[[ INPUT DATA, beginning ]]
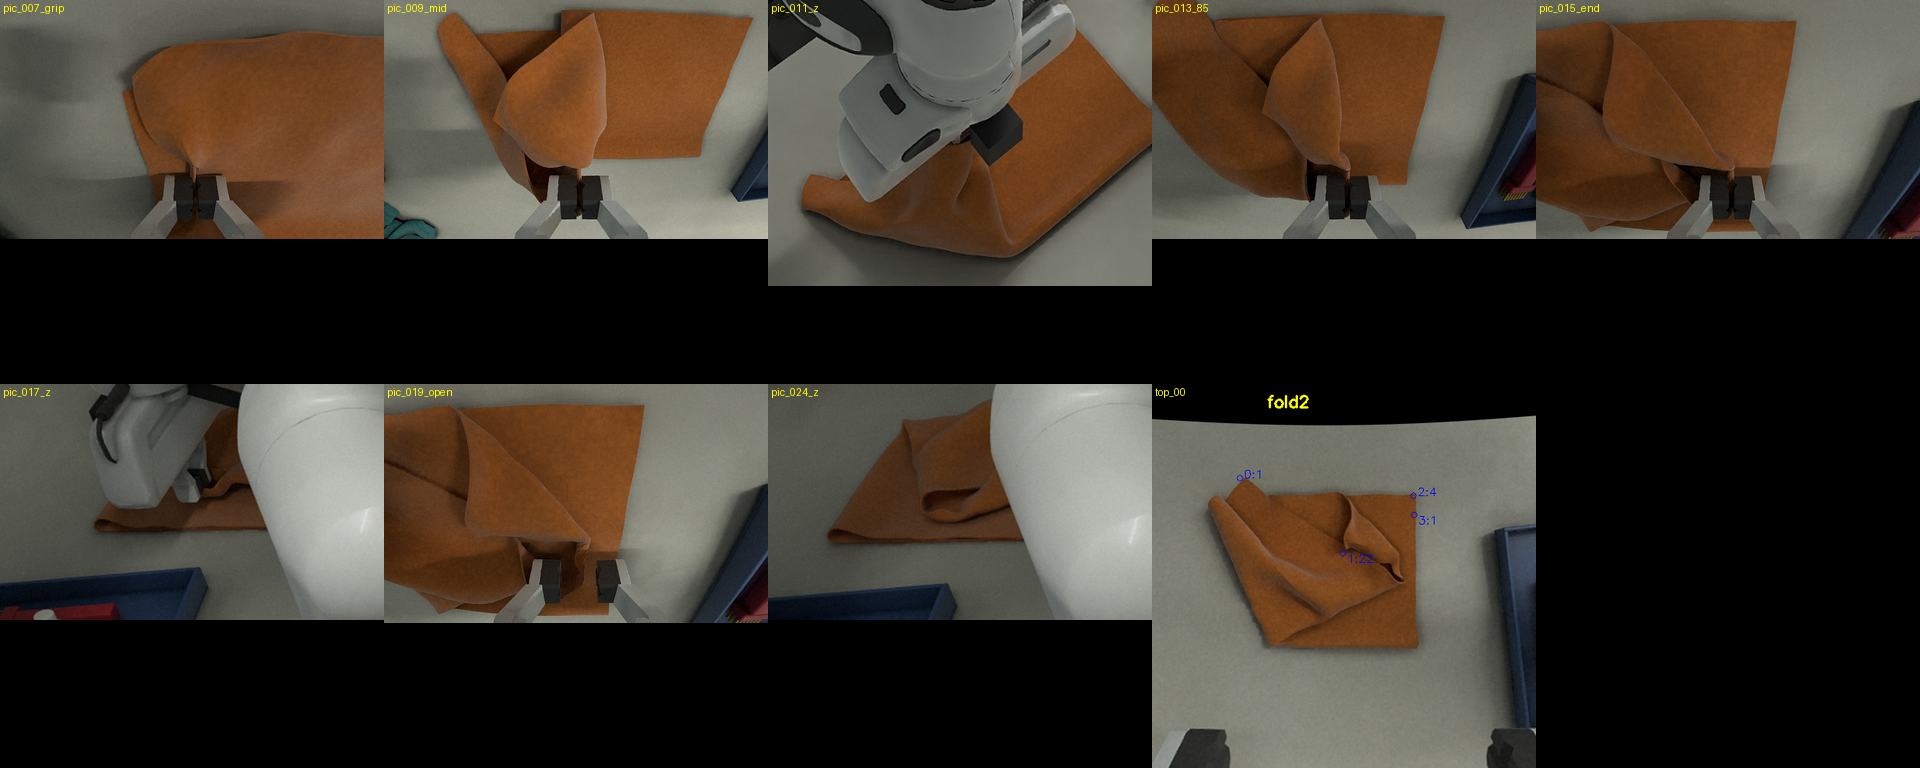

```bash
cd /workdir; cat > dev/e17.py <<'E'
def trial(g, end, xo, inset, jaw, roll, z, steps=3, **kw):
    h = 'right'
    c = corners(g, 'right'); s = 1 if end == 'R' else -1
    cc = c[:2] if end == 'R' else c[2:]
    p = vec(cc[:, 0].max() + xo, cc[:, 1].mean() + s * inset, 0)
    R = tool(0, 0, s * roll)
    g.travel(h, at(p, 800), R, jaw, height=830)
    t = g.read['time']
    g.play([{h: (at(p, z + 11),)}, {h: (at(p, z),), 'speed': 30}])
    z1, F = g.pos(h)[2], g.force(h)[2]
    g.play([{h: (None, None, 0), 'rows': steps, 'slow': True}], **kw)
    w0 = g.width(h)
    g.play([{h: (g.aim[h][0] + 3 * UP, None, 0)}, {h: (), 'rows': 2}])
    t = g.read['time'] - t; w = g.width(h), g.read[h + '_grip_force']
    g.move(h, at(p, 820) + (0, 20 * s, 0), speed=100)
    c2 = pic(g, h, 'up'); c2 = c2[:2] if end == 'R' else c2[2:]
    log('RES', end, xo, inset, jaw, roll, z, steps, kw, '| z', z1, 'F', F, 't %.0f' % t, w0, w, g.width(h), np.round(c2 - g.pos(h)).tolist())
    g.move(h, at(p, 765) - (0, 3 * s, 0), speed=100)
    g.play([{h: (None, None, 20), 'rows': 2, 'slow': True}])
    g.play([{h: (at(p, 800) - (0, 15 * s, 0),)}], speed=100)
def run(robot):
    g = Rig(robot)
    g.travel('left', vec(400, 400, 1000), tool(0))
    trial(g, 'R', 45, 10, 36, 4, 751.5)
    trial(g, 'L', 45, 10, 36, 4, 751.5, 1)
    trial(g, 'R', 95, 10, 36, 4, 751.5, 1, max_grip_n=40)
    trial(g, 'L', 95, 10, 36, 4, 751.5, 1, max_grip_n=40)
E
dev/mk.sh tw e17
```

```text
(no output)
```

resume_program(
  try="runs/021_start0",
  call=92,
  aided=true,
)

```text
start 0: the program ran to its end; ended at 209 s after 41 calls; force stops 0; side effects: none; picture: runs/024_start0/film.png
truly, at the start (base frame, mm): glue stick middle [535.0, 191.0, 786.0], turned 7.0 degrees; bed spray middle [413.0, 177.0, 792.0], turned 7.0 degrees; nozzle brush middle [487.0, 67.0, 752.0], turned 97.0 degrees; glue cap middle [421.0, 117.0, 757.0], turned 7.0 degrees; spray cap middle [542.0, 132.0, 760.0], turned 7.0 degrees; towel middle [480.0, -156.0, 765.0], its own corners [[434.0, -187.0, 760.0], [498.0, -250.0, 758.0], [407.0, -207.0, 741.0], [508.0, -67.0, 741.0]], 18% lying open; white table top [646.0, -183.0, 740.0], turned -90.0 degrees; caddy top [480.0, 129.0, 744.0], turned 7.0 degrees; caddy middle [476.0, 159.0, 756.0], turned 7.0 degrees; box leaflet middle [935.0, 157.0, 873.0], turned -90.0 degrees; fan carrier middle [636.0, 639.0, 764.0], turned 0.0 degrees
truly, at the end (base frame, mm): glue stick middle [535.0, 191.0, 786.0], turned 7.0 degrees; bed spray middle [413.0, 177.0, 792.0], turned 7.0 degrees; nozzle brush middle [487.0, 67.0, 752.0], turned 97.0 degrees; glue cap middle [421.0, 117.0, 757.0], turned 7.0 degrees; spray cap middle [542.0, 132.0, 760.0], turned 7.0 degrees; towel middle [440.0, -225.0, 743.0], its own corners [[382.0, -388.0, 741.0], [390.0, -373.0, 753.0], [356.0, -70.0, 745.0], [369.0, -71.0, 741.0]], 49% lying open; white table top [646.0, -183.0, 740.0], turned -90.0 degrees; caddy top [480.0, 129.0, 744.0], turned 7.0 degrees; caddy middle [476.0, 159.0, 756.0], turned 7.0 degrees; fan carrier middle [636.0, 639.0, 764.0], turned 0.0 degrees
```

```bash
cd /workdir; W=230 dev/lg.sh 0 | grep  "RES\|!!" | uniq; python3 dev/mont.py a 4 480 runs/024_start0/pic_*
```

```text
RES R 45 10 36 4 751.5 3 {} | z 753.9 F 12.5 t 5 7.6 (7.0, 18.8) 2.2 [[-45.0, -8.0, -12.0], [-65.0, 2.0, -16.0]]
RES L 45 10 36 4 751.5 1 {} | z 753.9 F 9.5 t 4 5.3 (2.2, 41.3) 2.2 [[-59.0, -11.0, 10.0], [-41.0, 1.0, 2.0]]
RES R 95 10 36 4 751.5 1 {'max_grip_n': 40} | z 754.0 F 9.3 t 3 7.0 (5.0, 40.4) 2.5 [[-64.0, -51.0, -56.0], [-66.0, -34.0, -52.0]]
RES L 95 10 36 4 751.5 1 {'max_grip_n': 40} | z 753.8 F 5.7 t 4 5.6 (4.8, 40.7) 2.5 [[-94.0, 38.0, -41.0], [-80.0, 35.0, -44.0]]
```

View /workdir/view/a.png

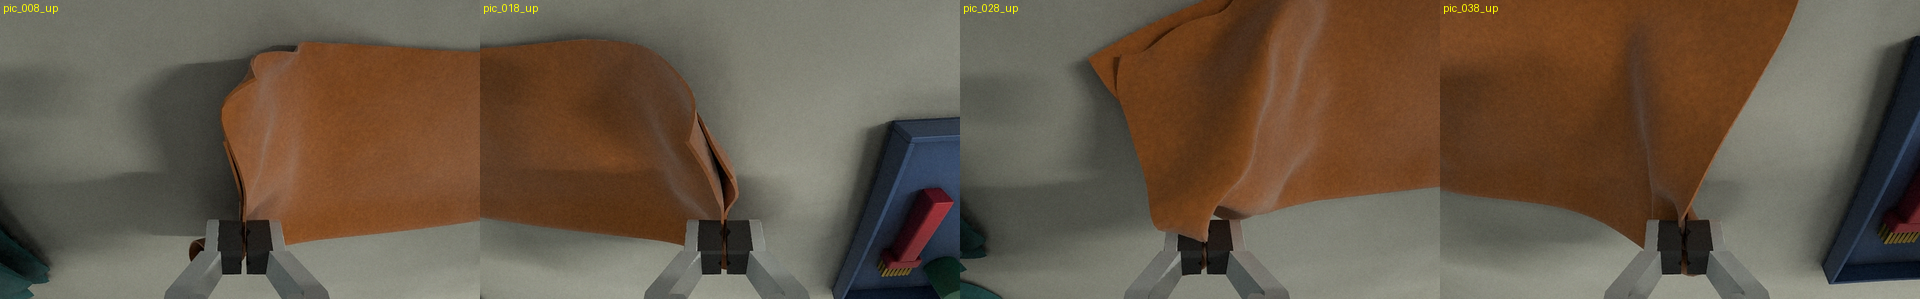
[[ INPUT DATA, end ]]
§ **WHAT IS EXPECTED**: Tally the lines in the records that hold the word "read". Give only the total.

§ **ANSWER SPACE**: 2